Grading Criterion 1: Thesis:  This thesis embodies "unique insights" because neither I nor my students had ever held these two works together before, neither in class discussion nor in writing.  It isn't too much of a reach to compare and contrast two pregnancies--but this comparison-and-contrast ideas crosses species.

Grading Criterion 2: Organization: In this paragraph, the first sentence echoes the thesis, indicating that this essay follows a climactic order; that is, the previous concerns were preliminary to the ideas in this paragraph.  Within the paragraph, organization is signaled by overt transition words and phrases, such as "just the opposite," "however," and "either way" to discuss contrasting courses of action.

Grading Criterion 3: Coherence: The words "doe," "fawn," and "human" characterize the dilemma discussed in this paragraph, so phrases with those words oppose each other as the paragraph progresses.  Can you chart the dilemma discussed in the next paragraph about "Jig"?

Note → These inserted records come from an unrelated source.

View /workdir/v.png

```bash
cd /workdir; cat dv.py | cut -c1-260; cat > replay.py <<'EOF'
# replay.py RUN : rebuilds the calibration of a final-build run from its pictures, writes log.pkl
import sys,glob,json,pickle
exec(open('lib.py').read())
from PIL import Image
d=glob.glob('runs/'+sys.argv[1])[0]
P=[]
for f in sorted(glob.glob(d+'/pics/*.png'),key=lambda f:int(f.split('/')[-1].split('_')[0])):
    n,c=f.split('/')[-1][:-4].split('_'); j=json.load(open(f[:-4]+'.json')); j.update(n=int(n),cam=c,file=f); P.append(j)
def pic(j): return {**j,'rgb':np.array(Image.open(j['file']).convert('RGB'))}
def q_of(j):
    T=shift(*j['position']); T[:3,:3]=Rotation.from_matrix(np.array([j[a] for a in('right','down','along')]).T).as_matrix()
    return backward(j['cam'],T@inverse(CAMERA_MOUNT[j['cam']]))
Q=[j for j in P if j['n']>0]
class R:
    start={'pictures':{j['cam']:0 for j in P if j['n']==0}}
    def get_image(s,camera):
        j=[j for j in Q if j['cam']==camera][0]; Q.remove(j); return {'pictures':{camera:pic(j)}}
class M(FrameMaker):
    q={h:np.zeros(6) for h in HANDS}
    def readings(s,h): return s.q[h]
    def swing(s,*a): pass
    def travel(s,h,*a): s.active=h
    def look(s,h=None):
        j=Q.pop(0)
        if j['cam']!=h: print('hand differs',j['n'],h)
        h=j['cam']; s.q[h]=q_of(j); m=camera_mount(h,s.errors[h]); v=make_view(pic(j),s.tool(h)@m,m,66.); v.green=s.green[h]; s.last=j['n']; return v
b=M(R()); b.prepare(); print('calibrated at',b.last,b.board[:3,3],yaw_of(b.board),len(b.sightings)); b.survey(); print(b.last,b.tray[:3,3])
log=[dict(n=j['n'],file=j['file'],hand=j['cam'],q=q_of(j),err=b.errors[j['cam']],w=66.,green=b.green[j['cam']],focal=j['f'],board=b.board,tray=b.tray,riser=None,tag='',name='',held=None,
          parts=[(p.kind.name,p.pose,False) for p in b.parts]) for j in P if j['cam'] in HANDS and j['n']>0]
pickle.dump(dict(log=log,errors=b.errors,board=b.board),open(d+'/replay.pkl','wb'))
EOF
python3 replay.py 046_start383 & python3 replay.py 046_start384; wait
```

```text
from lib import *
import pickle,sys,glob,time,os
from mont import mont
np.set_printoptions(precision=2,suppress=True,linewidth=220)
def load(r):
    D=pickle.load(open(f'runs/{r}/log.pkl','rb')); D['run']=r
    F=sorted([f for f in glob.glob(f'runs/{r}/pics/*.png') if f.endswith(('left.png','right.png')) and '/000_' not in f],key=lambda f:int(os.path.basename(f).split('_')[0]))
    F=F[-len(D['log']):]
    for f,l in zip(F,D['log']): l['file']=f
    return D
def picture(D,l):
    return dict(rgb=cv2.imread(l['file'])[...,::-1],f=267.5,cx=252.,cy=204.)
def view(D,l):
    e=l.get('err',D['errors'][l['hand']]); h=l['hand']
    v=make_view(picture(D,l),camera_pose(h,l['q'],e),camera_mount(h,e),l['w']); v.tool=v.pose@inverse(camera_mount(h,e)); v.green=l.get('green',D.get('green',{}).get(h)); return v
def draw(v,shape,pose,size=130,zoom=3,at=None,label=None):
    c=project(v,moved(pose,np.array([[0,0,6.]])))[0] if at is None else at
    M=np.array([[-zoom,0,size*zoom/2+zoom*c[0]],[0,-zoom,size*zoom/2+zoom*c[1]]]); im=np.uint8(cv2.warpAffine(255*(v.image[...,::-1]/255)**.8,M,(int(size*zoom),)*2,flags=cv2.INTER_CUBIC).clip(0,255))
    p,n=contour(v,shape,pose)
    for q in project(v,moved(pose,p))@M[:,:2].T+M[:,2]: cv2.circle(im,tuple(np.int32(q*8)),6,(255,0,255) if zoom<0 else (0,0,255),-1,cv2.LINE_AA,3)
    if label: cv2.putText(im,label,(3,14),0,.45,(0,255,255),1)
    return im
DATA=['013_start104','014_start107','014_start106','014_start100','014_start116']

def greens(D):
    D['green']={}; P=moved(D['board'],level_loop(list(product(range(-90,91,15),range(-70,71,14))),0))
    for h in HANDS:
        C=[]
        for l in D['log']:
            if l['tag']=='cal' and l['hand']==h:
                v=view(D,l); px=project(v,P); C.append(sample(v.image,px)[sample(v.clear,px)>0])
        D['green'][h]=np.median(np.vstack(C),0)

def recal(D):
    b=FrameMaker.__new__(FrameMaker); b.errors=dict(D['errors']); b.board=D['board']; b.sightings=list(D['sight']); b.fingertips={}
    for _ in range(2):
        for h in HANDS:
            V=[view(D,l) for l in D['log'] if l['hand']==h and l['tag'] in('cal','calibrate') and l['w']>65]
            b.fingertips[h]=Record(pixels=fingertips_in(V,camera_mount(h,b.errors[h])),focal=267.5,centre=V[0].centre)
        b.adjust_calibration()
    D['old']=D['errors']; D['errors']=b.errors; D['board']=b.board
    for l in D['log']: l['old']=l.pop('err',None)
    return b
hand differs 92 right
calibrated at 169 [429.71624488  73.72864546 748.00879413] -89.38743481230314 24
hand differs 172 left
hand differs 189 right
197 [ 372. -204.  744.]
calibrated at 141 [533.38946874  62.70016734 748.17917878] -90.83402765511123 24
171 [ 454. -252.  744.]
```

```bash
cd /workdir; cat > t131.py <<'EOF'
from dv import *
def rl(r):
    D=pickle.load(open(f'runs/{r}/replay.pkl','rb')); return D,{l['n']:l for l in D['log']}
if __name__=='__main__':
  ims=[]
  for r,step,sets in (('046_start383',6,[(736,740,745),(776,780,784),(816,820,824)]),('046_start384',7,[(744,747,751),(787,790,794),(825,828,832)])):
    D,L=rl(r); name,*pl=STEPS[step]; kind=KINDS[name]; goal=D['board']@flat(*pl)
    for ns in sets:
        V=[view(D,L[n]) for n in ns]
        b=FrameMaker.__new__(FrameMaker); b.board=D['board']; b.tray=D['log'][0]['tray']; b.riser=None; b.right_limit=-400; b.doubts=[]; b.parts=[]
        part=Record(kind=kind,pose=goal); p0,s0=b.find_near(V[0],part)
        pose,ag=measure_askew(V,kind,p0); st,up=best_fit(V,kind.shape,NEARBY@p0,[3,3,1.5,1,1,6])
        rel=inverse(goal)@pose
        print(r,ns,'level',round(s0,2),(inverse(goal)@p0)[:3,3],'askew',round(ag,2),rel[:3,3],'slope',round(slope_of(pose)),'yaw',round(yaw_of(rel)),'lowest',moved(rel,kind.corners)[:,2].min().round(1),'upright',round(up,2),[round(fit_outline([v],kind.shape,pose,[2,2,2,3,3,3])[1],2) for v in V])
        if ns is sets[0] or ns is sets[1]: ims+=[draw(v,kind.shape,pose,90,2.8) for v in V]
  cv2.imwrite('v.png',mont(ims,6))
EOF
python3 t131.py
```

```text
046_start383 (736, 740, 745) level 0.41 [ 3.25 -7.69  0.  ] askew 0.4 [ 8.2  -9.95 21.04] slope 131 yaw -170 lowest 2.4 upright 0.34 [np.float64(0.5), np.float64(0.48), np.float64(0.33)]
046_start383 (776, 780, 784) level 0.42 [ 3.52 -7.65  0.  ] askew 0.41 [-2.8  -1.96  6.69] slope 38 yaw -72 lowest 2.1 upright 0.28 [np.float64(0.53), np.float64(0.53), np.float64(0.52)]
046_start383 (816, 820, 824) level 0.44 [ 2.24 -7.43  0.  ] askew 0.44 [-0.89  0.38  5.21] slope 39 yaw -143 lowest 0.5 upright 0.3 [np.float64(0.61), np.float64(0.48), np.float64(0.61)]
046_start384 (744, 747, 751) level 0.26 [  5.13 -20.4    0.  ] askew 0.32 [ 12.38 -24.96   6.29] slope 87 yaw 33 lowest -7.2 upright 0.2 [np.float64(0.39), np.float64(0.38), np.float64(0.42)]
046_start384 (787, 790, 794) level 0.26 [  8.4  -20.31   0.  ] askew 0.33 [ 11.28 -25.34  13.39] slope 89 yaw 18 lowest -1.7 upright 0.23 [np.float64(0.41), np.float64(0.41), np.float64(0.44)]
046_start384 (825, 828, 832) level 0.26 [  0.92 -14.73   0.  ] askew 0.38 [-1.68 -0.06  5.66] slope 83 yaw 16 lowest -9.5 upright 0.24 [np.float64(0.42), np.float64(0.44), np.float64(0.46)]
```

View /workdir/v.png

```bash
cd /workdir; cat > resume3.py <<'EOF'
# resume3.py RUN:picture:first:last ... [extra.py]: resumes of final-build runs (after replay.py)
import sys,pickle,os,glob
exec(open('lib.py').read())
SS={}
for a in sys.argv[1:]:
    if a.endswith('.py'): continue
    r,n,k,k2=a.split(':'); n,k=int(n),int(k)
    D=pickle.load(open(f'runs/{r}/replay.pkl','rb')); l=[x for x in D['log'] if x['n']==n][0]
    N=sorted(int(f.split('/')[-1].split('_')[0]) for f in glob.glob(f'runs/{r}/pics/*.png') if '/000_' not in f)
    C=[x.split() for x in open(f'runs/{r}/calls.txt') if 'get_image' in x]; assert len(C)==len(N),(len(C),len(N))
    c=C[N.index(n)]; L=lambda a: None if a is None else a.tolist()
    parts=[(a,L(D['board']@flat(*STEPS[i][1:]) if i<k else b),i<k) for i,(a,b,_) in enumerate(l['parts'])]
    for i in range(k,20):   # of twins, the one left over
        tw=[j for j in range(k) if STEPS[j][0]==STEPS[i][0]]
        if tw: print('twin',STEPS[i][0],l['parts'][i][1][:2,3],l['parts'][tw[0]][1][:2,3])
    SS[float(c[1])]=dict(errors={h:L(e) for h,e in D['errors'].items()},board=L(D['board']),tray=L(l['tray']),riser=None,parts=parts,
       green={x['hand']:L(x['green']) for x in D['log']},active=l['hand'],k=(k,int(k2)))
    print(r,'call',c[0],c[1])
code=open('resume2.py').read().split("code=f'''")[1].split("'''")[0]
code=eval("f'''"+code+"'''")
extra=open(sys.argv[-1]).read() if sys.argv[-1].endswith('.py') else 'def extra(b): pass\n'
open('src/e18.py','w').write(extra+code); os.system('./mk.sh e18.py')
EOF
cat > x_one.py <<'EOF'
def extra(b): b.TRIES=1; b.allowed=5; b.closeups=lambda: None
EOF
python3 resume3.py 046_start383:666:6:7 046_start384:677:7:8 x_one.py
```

Grading Criterion 4: Sentences:  A short sentence to highlight the quotation is followed by a longer, flowing sentence of explanation.  The phrase, "unsuspecting of a deer in the road," communicates its idea without having to be stated in a separate--and shorter--sentence.  That participial phrase is a "sophisticated . . . sentence structure."

Grading Criterion 5:  Vocabulary:  Sacrifice and conscience are personified, as if walking "hand in hand."  "Pitted" stands out in this brief topic sentence as a picturesque word.  Notice that two of the three examples highlighted are verbs; that's where to put the effort to use vivid words.

Grading Criterion 6: Evidence:  Rebecca includes four instances to suggest the American's tactics, not just one.  The following sentence adds the necessary explanation of the quotation, guiding readers to see what she sees--a hypocritical statement by the American.

Grading Criterion 7: Quoting:  Notice that this quotation and the next are fitted smoothly into sentences, not hung between sentences--and not introduced heavy-handedly with a formula, e.g. the lame "I have a quote."  The brackets in the quotation that follows adds a verb to make the quotation fit grammatically into the sentence.  That's what brackets mean--that the writer is stepping in to edit the quotation so it can be used in the writer's own sentence.

Grading Criterion 8: Research: No research was done for this essay, and none was absolutely necessary.  It would be interesting to know, however, how developed a fetal fawn has to be in order to survive; even though this poem doesn't suggest how old the fawn inside the doe is, the large belly and warmth could suggest the last trimester.  The poem would be more ironic if the speaker, ignorant of anatomy, dumps a viable fawn into the gully with its dead mother. 

Grading Criterion 9: Editing:  These two titles are CORRECTLY marked with quotation marks at each end because they are both short works that would have been collected with other short works (the title of the collection would be marked with italics).